Ma la difficoltà tecnica non è da poco. “Intanto c’è una differenza nei tempi di gestazione fra le due specie: 11 mesi per il cavallo e 16 per il rinoceronte – osserva Galli – C’è poi il problema della placenta che potrebbe essere diversa e dunque sarebbe necessario manipolare l’embrione, chimerizzarlo. Si partirebbe dall’embrione del cavallo al quale verrebbe tolta la parte che forma il feto e sostituita con quella del rinoceronte”.
Anche la clonazione è “una via che viene contemplata, ma bisogna acquisire tutta una serie di informazioni che ancora mancano. E gli esperti che si occupano di conservazione di animali non sono pienamente favorevoli. Il loro obiettivo è comunque ottenere una popolazione con una base genetica più variata. Sarebbe possibile clonando una decina di animali, ma anche qui servono ovociti: o li facciamo in vitro oppure non li abbiamo, a meno a che si riesca a clonare attraverso altre specie”. Gli ovociti, continua, “potrebbero venire dal rinoceronte bianco del Sud e con questo clonare il ‘cugino’ del Nord, ma si dovrebbero prelevare, maturarli, vedere come crescono e in generale l’efficienza della clonazione non è ancora molto alta. Servirebbero più tentativi per avere successo”.

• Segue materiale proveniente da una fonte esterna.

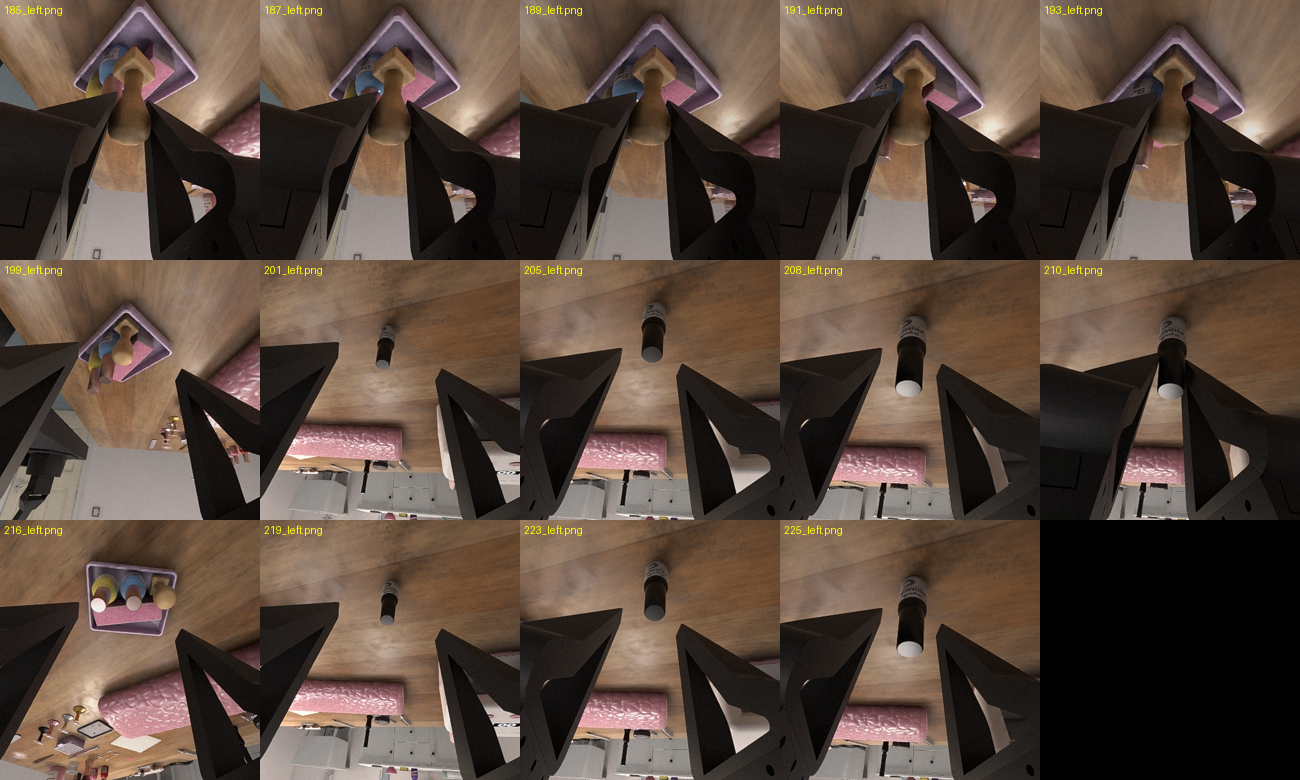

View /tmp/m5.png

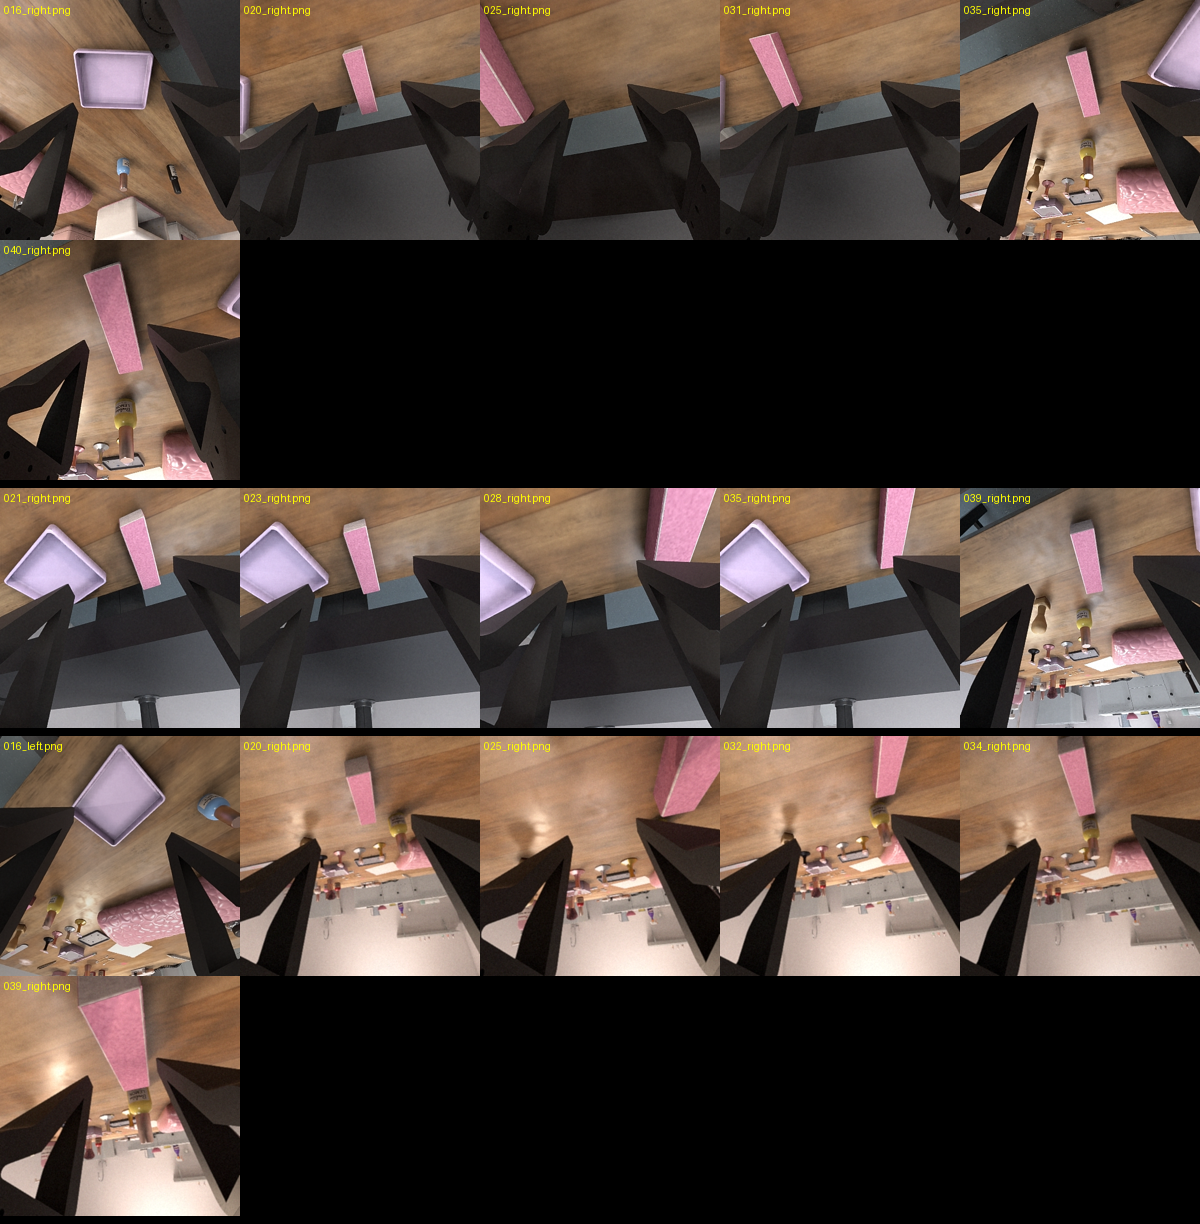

La ricerca prosegue, per dare una speranza di futuro alla specie. Dall’idea alla road map per il ‘salvataggio genetico’ “la strada è stata lunga e ora dobbiamo dimostrare che questa nuova strategia può fare la differenza”, sottolinea Thomas Hildebrandt (Izw). “Siamo ottimisti e speriamo che la ricerca dia la possibilità ai tre rinoceronti bianchi settentrionali di Ol Pejeta di vedere un giorno prole della loro stessa specie”, conclude Jan Stejskal, direttore dei progetti internazionali dello Zoo Dvur Kralove.